Para falar sobre “Economia Criativa e Direito: desafios na era da inteligência artificial”, a docente, pesquisadora e coordenadora do Laboratório de Inovação Jurídica da PUC-PR Câmpus Londrina, Patricia Eliane da Rosa Sardeto, trouxe para o debate os reflexos das inovações tecnológicas na área jurídica e como os profissionais do Direito podem apoiar o setor de economia criativa, especialmente nas questões relacionadas a direitos autorais e propriedade intelectual.
“A gente vislumbra, especialmente por conta da inteligência artificial, a necessidade de um debate amplo e de profissionais que possam atuar nessa área também. Além da regulação, a própria Lei de Direitos Autorais, que é de 1998, talvez precise ser atualizada”, pontua a professora.
Setor deve movimentar R$ 24 mi, em Londrina
O audiovisual é apenas uma, e talvez a mais conhecida, entre as categorias enquadradas no setor de economia criativa, que também abrange as empresas de Tecnologia da Informação e Comunicação (TIC), artesanato, moda, publicidade, editorial, artes cênicas, artes visuais, arquitetura, design e música. Mas, para se ter uma ideia, apenas o mercado de audiovisual deve movimentar, entre 2024 e parte de 2025, cerca de R$ 24 milhões, um volume de recursos considerado histórico para Londrina.
Os números são de um levantamento realizado pelo LAVi, a Governança do setor de Audiovisual de Londrina, que levam em conta a captação de dinheiro do Fundo Setorial do Audiovisual (FSA), da Lei Paulo Gustavo (LPG), do Programa Municipal de Incentivo à Cultura (Promic) e também da Política Nacional Aldir Blanc (PNAB). O presidente do LAVi, Eddie Mansan, lembra que a cidade possui um catálogo de bens e produtos audiovisuais que estão no circuito nacional e internacional.
Segundo Mansan, o primeiro E-Cria teve como objetivo, além de promover discussões relevantes para o setor, fazer conexões entre empresários, investidores e entidades. Ele lembra que a cultura tem uma dimensão econômica, social e simbólica, que impacta positivamente em outros setores produtivos.
“É um momento de a gente se colocar, se reafirmar, conversar com o empresariado e destacar esse potencial de negócio inovador que a cultura traz aqui para Londrina”, ressalta.
A consultora do Sebrae/PR, Leda Terabe, destaca a importância do evento para fomentar o debate sobre o setor, que é bastante abrangente. Ela destaca que, só no mercado audiovisual, são cerca de 4 mil empresas em Londrina, a maioria de pequeno porte. O E-Cria trouxe para discussão temas relevantes para os profissionais da área, pautados na inovação, que passaram pelos desafios impostos pela era da IA, mas também pelas maneiras de captar recursos e gerar riqueza para a região, pelo universo dos games e da animação.

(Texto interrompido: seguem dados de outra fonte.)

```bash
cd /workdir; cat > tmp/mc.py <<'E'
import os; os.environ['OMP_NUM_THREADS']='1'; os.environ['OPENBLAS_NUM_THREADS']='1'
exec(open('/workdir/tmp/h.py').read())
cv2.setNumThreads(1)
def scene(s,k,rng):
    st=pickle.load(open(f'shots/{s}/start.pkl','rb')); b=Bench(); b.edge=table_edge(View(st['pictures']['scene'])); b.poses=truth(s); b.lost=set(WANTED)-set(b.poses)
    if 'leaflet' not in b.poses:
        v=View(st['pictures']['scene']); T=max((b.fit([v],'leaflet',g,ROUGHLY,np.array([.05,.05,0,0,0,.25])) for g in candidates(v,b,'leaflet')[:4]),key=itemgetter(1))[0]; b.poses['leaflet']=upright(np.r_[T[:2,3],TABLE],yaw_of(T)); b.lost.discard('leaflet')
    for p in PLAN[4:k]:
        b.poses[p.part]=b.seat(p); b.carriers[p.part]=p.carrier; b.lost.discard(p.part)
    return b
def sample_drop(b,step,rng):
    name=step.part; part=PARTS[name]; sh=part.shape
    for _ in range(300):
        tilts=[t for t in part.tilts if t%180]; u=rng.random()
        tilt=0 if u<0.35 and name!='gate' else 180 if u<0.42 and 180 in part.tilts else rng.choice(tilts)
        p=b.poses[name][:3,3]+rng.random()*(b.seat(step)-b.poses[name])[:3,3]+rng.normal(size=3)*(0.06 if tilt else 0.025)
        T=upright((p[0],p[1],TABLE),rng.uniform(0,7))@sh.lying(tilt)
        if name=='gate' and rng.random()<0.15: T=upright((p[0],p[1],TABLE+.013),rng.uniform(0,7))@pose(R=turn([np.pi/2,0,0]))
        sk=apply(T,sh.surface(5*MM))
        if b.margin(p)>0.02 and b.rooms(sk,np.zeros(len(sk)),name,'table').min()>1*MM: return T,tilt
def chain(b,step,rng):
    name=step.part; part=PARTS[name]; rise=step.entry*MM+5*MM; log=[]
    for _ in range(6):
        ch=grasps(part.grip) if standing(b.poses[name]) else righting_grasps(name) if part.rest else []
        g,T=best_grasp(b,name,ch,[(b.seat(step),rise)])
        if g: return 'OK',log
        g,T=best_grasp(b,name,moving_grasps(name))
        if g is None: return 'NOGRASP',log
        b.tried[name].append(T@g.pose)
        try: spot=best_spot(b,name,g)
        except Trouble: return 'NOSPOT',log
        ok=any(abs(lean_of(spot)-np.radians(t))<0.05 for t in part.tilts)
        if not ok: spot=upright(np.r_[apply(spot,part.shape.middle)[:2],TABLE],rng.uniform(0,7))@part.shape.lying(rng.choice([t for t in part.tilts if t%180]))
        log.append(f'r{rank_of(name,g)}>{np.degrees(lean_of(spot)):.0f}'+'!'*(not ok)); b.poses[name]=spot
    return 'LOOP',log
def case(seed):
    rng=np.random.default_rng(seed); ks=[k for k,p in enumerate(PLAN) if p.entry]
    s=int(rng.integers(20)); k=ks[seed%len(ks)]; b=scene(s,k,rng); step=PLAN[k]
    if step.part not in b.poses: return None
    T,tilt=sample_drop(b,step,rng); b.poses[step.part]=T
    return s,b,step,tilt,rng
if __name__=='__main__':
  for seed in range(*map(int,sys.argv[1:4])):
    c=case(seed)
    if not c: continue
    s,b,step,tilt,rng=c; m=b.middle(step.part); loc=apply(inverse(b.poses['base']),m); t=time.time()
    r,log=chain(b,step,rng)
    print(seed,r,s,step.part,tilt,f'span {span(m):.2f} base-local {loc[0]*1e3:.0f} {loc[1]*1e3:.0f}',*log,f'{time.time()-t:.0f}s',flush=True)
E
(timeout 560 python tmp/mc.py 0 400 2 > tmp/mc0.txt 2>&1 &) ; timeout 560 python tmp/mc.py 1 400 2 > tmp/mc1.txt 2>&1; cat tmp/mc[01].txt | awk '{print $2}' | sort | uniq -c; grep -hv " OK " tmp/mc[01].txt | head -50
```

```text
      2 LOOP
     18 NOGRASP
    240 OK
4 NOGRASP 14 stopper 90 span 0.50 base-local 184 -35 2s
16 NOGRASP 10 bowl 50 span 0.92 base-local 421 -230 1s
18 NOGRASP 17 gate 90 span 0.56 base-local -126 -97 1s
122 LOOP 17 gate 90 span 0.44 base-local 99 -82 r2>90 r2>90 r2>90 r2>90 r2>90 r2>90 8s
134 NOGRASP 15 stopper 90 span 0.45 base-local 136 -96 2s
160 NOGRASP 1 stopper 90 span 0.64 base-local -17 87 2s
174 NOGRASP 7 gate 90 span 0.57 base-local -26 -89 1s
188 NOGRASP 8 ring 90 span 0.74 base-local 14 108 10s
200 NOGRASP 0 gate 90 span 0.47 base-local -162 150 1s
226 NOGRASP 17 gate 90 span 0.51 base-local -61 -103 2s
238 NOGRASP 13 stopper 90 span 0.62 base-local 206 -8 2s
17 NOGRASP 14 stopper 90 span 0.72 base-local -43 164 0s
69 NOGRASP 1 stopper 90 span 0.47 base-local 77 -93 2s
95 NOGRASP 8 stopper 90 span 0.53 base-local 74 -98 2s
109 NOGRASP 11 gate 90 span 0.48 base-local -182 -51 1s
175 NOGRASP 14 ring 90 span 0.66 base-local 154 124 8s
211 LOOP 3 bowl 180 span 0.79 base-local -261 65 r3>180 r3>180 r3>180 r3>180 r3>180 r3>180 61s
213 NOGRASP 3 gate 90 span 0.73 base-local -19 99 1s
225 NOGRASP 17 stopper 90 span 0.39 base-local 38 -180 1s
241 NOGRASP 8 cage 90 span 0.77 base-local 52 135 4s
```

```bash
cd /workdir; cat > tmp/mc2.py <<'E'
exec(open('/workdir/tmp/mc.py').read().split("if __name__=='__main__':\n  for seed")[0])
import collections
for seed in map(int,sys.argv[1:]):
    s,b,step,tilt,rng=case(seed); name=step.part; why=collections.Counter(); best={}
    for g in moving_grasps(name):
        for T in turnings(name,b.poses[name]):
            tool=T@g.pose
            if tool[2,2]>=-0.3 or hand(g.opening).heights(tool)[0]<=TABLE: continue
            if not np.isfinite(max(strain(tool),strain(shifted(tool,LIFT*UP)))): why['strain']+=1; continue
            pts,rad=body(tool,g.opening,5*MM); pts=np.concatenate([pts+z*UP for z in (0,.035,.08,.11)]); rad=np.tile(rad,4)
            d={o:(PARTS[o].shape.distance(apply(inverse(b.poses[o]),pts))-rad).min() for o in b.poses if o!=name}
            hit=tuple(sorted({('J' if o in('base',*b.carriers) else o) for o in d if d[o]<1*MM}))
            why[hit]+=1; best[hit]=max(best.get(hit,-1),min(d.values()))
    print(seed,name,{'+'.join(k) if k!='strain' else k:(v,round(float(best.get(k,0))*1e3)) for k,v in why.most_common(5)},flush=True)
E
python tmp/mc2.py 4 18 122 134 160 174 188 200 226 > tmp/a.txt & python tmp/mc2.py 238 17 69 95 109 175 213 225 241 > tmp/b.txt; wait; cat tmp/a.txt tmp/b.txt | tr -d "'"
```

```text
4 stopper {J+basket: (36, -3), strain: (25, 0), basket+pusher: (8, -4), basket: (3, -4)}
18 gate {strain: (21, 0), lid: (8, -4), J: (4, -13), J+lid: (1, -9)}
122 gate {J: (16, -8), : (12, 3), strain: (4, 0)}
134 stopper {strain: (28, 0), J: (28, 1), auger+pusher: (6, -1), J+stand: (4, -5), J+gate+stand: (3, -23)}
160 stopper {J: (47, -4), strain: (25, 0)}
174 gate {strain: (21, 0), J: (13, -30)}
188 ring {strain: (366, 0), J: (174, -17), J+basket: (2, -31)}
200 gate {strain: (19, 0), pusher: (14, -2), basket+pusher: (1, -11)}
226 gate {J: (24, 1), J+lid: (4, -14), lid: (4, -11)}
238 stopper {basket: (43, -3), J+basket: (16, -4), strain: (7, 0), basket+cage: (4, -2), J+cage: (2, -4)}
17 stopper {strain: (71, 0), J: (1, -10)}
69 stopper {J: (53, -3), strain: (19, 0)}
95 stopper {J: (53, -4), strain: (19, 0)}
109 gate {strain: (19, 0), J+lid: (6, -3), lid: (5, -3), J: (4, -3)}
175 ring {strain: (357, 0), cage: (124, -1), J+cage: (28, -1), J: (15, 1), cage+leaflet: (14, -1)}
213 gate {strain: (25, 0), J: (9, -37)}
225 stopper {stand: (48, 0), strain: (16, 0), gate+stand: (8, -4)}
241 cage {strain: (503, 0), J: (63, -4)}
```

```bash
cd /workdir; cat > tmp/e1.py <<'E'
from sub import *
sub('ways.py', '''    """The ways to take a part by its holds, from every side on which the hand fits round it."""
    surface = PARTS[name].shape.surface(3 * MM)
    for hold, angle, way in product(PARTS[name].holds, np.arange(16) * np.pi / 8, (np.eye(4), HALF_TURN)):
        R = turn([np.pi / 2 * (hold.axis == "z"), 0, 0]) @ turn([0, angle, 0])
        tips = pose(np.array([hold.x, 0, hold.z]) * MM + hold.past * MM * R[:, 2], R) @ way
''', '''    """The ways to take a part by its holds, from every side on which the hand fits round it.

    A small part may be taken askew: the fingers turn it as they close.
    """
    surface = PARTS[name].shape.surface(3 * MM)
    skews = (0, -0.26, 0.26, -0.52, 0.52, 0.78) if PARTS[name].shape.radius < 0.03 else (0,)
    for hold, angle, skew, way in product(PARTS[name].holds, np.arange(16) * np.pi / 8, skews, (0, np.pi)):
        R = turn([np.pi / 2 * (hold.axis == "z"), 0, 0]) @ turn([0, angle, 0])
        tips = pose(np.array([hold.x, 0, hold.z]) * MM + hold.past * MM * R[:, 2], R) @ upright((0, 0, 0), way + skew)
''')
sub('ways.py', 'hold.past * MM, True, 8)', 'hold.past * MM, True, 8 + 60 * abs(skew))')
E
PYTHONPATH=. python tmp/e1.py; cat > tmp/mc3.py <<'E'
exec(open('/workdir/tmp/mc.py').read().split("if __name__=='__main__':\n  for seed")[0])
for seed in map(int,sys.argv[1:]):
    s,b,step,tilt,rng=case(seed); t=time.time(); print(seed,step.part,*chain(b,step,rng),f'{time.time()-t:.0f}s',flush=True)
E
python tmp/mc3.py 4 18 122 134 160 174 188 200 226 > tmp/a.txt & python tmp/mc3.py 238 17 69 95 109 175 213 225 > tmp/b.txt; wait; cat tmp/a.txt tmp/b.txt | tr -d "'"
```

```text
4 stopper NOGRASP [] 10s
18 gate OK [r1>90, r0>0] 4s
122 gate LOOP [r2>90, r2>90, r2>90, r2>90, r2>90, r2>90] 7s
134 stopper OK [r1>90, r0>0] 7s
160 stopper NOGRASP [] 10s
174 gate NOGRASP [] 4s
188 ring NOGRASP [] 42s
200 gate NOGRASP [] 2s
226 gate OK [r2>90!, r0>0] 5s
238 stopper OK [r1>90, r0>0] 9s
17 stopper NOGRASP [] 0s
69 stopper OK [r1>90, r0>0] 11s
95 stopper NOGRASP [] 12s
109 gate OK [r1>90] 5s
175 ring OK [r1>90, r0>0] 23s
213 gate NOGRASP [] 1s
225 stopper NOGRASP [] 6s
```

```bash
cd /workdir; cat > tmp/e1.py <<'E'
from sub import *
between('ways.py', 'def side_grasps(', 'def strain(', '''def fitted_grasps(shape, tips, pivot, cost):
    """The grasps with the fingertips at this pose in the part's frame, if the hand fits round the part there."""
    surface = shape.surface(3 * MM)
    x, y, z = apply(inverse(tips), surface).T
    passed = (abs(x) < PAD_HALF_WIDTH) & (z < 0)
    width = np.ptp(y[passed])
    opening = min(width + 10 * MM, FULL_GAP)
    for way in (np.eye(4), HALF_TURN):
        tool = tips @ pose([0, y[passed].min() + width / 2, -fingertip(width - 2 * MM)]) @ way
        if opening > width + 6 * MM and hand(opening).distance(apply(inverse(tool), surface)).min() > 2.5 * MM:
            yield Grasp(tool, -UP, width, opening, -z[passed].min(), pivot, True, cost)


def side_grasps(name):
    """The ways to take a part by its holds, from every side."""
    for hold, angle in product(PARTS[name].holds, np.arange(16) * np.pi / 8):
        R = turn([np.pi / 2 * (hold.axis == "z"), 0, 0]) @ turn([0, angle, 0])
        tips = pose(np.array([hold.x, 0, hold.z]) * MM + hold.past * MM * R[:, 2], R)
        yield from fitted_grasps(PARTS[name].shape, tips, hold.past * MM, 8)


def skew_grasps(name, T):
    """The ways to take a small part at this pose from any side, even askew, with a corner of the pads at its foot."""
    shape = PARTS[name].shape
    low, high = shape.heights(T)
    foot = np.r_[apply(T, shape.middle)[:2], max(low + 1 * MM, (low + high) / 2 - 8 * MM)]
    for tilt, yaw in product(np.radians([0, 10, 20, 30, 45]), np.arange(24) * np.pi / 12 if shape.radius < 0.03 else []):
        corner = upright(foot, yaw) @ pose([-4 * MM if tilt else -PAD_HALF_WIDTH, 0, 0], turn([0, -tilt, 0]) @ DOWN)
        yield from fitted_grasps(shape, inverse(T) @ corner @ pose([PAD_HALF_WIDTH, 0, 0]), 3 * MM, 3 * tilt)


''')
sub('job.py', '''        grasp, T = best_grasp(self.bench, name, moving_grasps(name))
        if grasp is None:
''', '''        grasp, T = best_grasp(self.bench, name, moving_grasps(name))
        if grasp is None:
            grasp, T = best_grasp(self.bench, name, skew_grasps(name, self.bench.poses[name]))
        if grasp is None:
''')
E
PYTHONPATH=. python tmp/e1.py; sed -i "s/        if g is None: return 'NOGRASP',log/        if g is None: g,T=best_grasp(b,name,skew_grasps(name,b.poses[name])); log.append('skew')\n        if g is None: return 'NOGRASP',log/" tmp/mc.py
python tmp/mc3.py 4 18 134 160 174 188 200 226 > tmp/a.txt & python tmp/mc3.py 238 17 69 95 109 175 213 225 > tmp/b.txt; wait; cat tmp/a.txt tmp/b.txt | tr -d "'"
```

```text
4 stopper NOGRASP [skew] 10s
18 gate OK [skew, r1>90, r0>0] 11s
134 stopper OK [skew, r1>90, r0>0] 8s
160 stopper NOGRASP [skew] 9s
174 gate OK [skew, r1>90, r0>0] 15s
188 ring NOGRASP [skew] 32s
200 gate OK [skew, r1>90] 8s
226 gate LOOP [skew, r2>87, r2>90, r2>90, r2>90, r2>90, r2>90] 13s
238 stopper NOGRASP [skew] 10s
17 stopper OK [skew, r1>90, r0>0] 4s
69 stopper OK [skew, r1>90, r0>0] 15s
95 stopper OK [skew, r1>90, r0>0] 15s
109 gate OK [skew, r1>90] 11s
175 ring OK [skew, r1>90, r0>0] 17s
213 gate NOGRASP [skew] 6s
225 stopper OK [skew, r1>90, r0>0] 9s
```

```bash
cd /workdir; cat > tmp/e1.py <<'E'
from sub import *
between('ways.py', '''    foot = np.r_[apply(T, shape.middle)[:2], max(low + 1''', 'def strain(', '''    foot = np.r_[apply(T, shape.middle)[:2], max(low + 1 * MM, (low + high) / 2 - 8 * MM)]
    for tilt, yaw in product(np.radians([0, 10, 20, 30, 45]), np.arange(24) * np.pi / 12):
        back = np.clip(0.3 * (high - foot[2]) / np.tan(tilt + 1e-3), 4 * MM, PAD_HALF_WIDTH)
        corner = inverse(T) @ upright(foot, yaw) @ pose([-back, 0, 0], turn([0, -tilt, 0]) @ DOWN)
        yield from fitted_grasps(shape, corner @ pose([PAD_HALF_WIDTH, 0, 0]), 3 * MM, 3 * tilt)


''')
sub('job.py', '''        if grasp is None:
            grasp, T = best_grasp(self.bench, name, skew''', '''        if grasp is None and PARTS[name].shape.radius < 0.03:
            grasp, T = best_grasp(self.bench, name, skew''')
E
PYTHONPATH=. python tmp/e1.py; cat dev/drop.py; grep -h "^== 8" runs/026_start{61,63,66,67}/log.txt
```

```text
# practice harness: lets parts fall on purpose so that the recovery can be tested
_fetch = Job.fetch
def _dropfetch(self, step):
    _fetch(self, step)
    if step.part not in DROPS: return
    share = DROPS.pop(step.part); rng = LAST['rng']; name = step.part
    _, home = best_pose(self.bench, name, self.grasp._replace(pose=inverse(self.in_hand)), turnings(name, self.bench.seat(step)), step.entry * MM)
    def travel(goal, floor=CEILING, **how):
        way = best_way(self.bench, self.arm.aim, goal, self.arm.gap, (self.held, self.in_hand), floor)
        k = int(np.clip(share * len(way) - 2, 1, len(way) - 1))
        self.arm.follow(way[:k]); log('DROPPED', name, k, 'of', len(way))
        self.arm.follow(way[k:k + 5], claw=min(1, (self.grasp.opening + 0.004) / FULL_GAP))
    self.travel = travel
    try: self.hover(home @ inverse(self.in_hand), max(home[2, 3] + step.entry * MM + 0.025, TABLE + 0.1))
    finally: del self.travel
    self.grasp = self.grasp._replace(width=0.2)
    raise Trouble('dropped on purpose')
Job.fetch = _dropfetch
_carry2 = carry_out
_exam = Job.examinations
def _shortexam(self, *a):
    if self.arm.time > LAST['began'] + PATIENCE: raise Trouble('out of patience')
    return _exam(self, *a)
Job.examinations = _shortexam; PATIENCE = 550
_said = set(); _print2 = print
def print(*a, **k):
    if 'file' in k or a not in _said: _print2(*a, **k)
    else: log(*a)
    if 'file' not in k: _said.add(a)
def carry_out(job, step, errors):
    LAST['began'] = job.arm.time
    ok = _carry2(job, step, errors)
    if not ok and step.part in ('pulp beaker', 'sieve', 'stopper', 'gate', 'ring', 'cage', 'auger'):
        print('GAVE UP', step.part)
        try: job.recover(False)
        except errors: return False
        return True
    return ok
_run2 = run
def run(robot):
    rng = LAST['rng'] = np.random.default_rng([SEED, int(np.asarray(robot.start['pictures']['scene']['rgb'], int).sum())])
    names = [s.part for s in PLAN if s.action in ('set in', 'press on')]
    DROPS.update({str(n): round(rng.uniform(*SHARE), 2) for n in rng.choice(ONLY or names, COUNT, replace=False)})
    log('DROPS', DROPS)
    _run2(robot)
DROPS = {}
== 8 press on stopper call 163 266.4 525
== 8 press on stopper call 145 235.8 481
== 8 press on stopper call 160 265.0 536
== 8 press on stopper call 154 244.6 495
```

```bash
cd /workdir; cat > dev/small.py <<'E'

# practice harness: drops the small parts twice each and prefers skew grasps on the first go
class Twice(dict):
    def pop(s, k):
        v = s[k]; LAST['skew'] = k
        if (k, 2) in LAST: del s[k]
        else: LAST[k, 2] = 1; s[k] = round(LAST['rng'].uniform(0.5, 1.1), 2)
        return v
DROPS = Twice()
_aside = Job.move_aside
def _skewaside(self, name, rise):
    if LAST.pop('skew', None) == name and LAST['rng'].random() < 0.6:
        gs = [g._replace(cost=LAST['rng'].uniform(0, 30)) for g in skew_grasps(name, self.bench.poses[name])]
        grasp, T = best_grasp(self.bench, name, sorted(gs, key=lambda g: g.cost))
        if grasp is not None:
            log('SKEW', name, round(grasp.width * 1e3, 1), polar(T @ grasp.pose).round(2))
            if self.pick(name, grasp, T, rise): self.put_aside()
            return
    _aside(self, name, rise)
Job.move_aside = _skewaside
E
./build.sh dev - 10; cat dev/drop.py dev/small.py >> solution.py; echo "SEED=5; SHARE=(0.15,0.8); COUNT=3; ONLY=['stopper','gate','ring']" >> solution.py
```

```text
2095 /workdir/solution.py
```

“A criatividade vai ser o diferencial daqui para frente, para a sustentabilidade de qualquer cidade ou ambiente quando pensamos em desenvolvimento”, revela Leda.
A programação também contemplou uma rodada de negócios, com foco em networking, que contou com a participação de 70 pessoas, entre produtores de audiovisual, roteiristas, designers, editores, representantes da música e da dança. O objetivo foi favorecer conexões, troca de experiências e oportunidades de parcerias.
Realização
O E-Cria foi realizado pelo LAVi, PUC-PR Câmpus Londrina e Sebrae/PR, com o apoio da Agência Araucária de Ciência, Tecnologia e Inovação do Paraná, Governo do Estado do Paraná, Espaço Villa Rica e Ecossistema de Inovação Estação 43.